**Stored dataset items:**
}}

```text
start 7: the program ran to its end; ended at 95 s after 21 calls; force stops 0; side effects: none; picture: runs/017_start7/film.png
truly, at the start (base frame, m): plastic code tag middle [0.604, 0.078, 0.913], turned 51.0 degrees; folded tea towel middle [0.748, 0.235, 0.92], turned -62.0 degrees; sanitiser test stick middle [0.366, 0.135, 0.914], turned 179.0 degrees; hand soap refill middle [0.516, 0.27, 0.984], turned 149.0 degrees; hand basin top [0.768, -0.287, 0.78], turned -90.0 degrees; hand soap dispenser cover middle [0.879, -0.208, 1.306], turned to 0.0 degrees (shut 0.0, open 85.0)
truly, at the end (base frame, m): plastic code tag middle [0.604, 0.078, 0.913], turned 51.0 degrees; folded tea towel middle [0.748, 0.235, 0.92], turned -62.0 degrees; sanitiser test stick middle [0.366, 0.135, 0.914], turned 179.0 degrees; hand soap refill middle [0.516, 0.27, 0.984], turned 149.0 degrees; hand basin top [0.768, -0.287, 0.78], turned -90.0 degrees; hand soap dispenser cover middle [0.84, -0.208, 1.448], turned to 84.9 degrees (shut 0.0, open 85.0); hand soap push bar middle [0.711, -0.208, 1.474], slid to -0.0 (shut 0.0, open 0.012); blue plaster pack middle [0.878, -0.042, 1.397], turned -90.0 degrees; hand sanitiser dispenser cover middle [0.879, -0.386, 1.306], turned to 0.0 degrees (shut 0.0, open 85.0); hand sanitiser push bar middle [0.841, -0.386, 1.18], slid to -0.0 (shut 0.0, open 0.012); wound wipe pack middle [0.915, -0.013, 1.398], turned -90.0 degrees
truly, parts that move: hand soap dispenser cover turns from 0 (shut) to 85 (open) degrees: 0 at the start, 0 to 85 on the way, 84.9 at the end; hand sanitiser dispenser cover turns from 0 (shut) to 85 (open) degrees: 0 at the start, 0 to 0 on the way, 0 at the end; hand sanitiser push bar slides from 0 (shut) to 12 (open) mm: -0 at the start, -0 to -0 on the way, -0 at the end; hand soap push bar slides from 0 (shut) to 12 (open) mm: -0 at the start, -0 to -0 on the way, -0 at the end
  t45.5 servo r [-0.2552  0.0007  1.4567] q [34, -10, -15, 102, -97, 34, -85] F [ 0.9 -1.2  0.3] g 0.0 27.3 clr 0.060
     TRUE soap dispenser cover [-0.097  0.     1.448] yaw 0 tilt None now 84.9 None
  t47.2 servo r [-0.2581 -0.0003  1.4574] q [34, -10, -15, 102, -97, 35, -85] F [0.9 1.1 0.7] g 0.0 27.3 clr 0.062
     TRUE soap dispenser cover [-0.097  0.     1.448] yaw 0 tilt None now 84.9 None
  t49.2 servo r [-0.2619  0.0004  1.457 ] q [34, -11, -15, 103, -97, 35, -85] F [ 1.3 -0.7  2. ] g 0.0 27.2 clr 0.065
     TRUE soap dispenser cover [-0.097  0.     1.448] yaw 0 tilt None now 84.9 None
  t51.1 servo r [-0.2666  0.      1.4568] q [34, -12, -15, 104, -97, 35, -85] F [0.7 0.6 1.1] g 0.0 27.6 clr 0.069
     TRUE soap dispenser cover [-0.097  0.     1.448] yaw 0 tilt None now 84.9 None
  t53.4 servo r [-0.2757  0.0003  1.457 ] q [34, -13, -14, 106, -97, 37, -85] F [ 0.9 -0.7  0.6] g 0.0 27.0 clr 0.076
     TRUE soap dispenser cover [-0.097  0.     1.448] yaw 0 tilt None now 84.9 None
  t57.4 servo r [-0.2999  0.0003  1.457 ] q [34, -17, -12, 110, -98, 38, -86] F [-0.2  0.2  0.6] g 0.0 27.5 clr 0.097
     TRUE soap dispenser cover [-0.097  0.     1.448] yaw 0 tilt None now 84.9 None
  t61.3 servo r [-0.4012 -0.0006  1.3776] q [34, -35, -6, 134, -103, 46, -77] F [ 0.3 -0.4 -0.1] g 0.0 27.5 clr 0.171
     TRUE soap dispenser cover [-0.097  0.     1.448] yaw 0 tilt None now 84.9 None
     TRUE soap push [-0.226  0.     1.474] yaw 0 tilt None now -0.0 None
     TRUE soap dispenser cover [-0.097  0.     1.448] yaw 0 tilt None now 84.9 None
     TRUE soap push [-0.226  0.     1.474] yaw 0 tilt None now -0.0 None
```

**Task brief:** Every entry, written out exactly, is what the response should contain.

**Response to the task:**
}}

```text
start 7: the program ran to its end; ended at 95 s after 21 calls; force stops 0; side effects: none; picture: runs/017_start7/film.png
truly, at the start (base frame, m): plastic code tag middle [0.604, 0.078, 0.913], turned 51.0 degrees; folded tea towel middle [0.748, 0.235, 0.92], turned -62.0 degrees; sanitiser test stick middle [0.366, 0.135, 0.914], turned 179.0 degrees; hand soap refill middle [0.516, 0.27, 0.984], turned 149.0 degrees; hand basin top [0.768, -0.287, 0.78], turned -90.0 degrees; hand soap dispenser cover middle [0.879, -0.208, 1.306], turned to 0.0 degrees (shut 0.0, open 85.0)
truly, at the end (base frame, m): plastic code tag middle [0.604, 0.078, 0.913], turned 51.0 degrees; folded tea towel middle [0.748, 0.235, 0.92], turned -62.0 degrees; sanitiser test stick middle [0.366, 0.135, 0.914], turned 179.0 degrees; hand soap refill middle [0.516, 0.27, 0.984], turned 149.0 degrees; hand basin top [0.768, -0.287, 0.78], turned -90.0 degrees; hand soap dispenser cover middle [0.84, -0.208, 1.448], turned to 84.9 degrees (shut 0.0, open 85.0); hand soap push bar middle [0.711, -0.208, 1.474], slid to -0.0 (shut 0.0, open 0.012); blue plaster pack middle [0.878, -0.042, 1.397], turned -90.0 degrees; hand sanitiser dispenser cover middle [0.879, -0.386, 1.306], turned to 0.0 degrees (shut 0.0, open 85.0); hand sanitiser push bar middle [0.841, -0.386, 1.18], slid to -0.0 (shut 0.0, open 0.012); wound wipe pack middle [0.915, -0.013, 1.398], turned -90.0 degrees
truly, parts that move: hand soap dispenser cover turns from 0 (shut) to 85 (open) degrees: 0 at the start, 0 to 85 on the way, 84.9 at the end; hand sanitiser dispenser cover turns from 0 (shut) to 85 (open) degrees: 0 at the start, 0 to 0 on the way, 0 at the end; hand sanitiser push bar slides from 0 (shut) to 12 (open) mm: -0 at the start, -0 to -0 on the way, -0 at the end; hand soap push bar slides from 0 (shut) to 12 (open) mm: -0 at the start, -0 to -0 on the way, -0 at the end
  t45.5 servo r [-0.2552  0.0007  1.4567] q [34, -10, -15, 102, -97, 34, -85] F [ 0.9 -1.2  0.3] g 0.0 27.3 clr 0.060
     TRUE soap dispenser cover [-0.097  0.     1.448] yaw 0 tilt None now 84.9 None
  t47.2 servo r [-0.2581 -0.0003  1.4574] q [34, -10, -15, 102, -97, 35, -85] F [0.9 1.1 0.7] g 0.0 27.3 clr 0.062
     TRUE soap dispenser cover [-0.097  0.     1.448] yaw 0 tilt None now 84.9 None
  t49.2 servo r [-0.2619  0.0004  1.457 ] q [34, -11, -15, 103, -97, 35, -85] F [ 1.3 -0.7  2. ] g 0.0 27.2 clr 0.065
     TRUE soap dispenser cover [-0.097  0.     1.448] yaw 0 tilt None now 84.9 None
  t51.1 servo r [-0.2666  0.      1.4568] q [34, -12, -15, 104, -97, 35, -85] F [0.7 0.6 1.1] g 0.0 27.6 clr 0.069
     TRUE soap dispenser cover [-0.097  0.     1.448] yaw 0 tilt None now 84.9 None
  t53.4 servo r [-0.2757  0.0003  1.457 ] q [34, -13, -14, 106, -97, 37, -85] F [ 0.9 -0.7  0.6] g 0.0 27.0 clr 0.076
     TRUE soap dispenser cover [-0.097  0.     1.448] yaw 0 tilt None now 84.9 None
  t57.4 servo r [-0.2999  0.0003  1.457 ] q [34, -17, -12, 110, -98, 38, -86] F [-0.2  0.2  0.6] g 0.0 27.5 clr 0.097
     TRUE soap dispenser cover [-0.097  0.     1.448] yaw 0 tilt None now 84.9 None
  t61.3 servo r [-0.4012 -0.0006  1.3776] q [34, -35, -6, 134, -103, 46, -77] F [ 0.3 -0.4 -0.1] g 0.0 27.5 clr 0.171
     TRUE soap dispenser cover [-0.097  0.     1.448] yaw 0 tilt None now 84.9 None
     TRUE soap push [-0.226  0.     1.474] yaw 0 tilt None now -0.0 None
     TRUE soap dispenser cover [-0.097  0.     1.448] yaw 0 tilt None now 84.9 None
     TRUE soap push [-0.226  0.     1.474] yaw 0 tilt None now -0.0 None
```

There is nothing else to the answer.